D.C. City Council held a hearing yesterday to consider overturning Initiative 77, which would gradually raise the tipped minimum wage for D.C. workers from $3.33 to $12.50, rising to $15 along with the base minimum wage in 2020.
Opponents of the Initiative claim to have the backing of not only the District’s restaurant owner and operators, but the city’s restaurant servers and bartenders as well. At yesterday’s hearing, Jill Tyler, Co-Owner of Michelin-starred restaurant Tail Up Goat in Adams Morgan said “by and large, the current system works,” resulting in workers “who can afford to buy a home, who can afford to raise a family,” noting that 40 of her 47 employees live in the District of Columbia, and nearly half live in Ward 1 where Tail Up Goat is located.
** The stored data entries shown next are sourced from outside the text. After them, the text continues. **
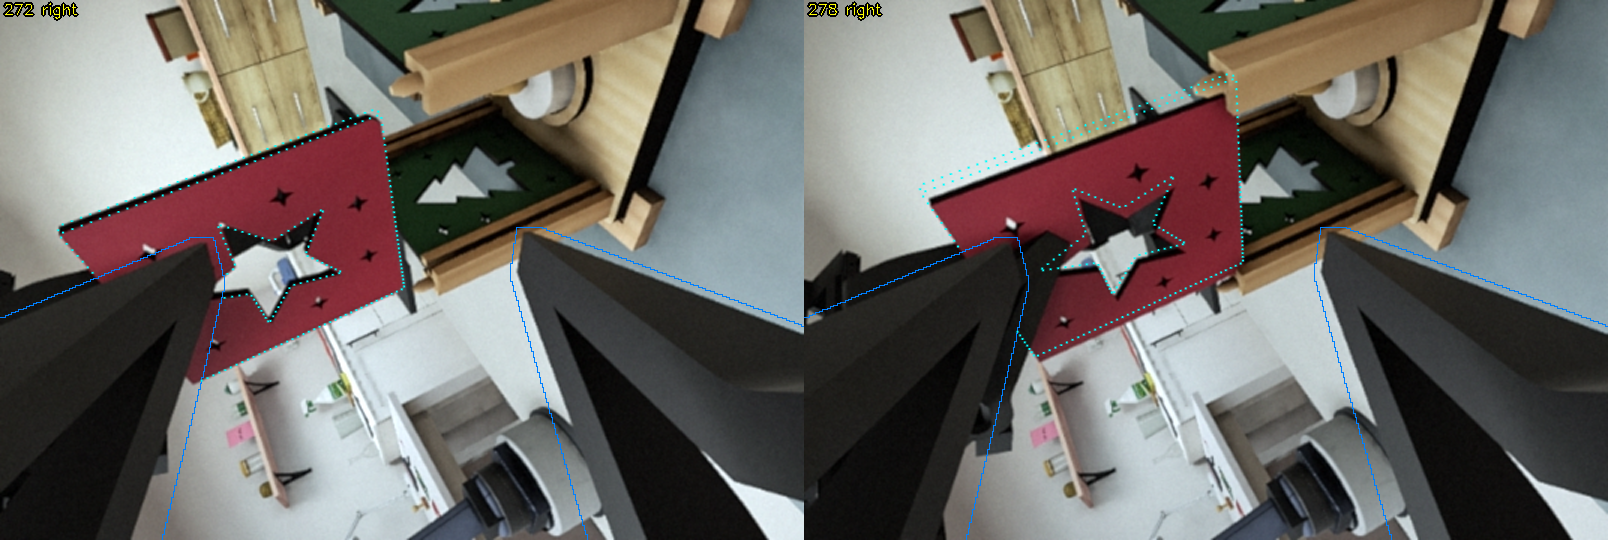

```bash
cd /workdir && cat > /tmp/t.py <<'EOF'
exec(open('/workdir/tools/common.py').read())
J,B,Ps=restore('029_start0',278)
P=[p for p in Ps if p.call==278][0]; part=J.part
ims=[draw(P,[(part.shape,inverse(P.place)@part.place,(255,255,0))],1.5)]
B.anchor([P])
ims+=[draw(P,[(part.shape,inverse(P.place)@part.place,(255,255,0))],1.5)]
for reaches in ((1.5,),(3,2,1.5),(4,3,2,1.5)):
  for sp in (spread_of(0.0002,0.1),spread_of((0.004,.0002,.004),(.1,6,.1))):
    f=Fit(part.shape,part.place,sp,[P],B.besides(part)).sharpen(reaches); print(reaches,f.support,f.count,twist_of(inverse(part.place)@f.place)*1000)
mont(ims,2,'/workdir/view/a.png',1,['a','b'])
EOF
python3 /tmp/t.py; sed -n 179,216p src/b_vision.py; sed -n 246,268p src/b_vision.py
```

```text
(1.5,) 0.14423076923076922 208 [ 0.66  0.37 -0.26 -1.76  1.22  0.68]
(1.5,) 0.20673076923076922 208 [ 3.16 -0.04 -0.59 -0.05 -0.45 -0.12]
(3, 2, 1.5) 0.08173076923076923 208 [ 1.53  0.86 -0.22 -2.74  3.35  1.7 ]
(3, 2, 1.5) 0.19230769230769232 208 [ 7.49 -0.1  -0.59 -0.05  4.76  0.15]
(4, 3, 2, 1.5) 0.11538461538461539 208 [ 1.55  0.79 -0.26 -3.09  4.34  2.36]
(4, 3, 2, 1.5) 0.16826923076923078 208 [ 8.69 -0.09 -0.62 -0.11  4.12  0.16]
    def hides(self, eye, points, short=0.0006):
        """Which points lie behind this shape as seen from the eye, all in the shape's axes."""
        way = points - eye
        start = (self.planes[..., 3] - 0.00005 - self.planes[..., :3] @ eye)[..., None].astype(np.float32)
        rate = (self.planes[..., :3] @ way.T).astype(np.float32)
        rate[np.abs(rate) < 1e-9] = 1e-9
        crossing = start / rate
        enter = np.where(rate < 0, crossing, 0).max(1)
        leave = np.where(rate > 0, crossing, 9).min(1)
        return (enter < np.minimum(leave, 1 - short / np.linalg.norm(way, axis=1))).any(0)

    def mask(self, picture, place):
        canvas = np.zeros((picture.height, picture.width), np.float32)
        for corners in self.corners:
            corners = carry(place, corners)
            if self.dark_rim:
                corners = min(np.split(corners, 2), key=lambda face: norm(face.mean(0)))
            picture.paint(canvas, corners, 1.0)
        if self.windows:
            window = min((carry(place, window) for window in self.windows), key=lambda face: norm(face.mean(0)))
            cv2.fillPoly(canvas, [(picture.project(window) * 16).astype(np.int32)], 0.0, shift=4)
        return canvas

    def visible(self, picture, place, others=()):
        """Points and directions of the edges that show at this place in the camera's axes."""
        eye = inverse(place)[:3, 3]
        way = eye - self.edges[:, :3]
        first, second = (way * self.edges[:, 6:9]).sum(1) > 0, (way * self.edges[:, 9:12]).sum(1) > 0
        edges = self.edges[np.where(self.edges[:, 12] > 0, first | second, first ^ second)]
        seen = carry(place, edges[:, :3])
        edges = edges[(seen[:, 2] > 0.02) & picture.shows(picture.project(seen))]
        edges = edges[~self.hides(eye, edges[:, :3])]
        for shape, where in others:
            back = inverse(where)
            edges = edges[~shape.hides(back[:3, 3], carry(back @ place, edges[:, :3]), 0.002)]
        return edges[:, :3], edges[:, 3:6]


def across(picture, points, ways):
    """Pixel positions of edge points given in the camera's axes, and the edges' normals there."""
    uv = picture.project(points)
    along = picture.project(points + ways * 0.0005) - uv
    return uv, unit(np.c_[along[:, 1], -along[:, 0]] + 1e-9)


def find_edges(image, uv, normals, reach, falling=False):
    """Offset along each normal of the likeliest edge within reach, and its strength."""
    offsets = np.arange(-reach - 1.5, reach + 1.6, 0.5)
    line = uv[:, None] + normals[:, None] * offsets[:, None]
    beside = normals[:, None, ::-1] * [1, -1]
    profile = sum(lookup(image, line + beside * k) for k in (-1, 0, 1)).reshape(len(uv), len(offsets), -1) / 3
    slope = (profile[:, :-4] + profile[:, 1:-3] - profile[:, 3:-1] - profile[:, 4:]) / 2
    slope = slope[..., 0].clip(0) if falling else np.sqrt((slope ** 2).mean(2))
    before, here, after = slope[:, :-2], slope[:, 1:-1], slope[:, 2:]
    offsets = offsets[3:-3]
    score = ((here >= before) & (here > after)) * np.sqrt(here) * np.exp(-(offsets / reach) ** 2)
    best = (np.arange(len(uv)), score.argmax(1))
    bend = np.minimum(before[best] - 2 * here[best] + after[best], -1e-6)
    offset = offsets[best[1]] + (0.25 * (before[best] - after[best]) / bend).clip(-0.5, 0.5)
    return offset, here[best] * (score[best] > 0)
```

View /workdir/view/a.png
But supporters seeking to raise the tipped minimum wage state that many tipped workers have avoided speaking up publicly fearing retaliation from employers, and that those workers making poverty-level wages have less political and economic capital to make their voices heard. City Council Chairman Phil Mendelson noted “It’s hard for me to know what to do with the people who aren’t at the table.” But the easiest time and place for tipped workers to make their preferences was on Election Day itself, and while we don’t know how each person voted, it’s clear that the only neighborhoods that voted ‘No’ to raise the tipped minimum wage are the ones where very few restaurant workers live.
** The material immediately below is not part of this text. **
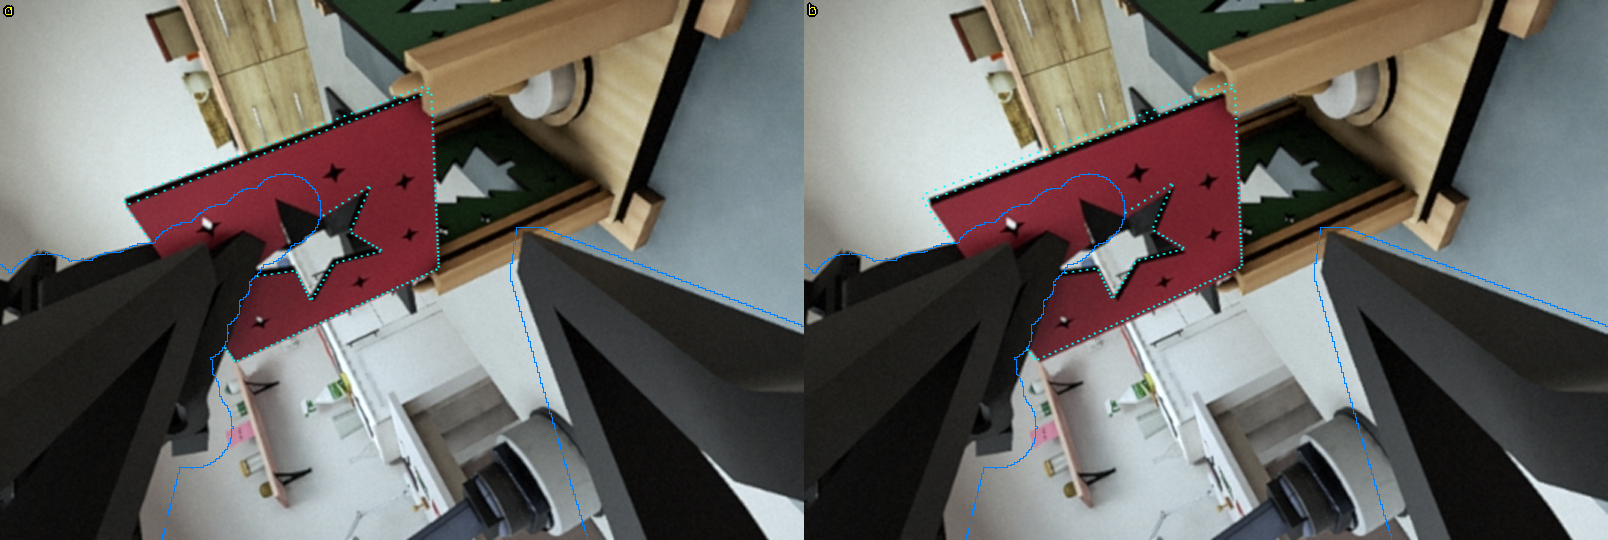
I matched U.S. Census Bureau data from the American Community Survey at the tract level with D.C. Board of Election data at the precinct level, and it tells a clear story.
Across the district, 5.8% of all employed adults are food or hospitality workers, but those workers aren’t even concentrated throughout the city. In the average precinct that voted ‘Yes’ for the Initiative, 6.7% of employed adults are food or hospitality workers, compared to only 3.5% in those that voted ‘No’.
Perhaps not surprisingly, the precincts with the lowest level of support for Initiative 77 are the ones where voters are very unlikely to have a neighbor who relies on tips. In Precinct 5, home to Georgetown Cupcake, only 1% of employed adults are food or hospitality workers — and only 37% of voters said ‘Yes’ to Initiative 77, the lowest rate of any precinct in the district. Virtually none of the cities’ food and hospitality workers live in the Potomac-facing western neighborhoods voting ‘No’ to raise the tipped minimum wage.
All 29 precincts where more than 10% of employed adults are food or hospitality workers voted ‘Yes,’ like Precinct 120, near the Congress Heights Metro Stop in Southeast D.C., where 74% of votes were to pass Initiative 77.
Recalling her experiences working at Hot Shoppes as a waitress in Washington D.C. in 1970, Angie Whitehurst of Ward 4, now a StreetSense vendor, described the barriers facing tipped workers, who make an average wage of $14.41 an hour including tips according to the Economic Policy Center. “Most tipped workers do not have the benefits that the top 1% in this city have. If they take a day off, that’s a day without pay. It costs too much money just to take the bus to and from work,” Whitehurst said. “It’s an unlivable wage, and it’s like gambling.”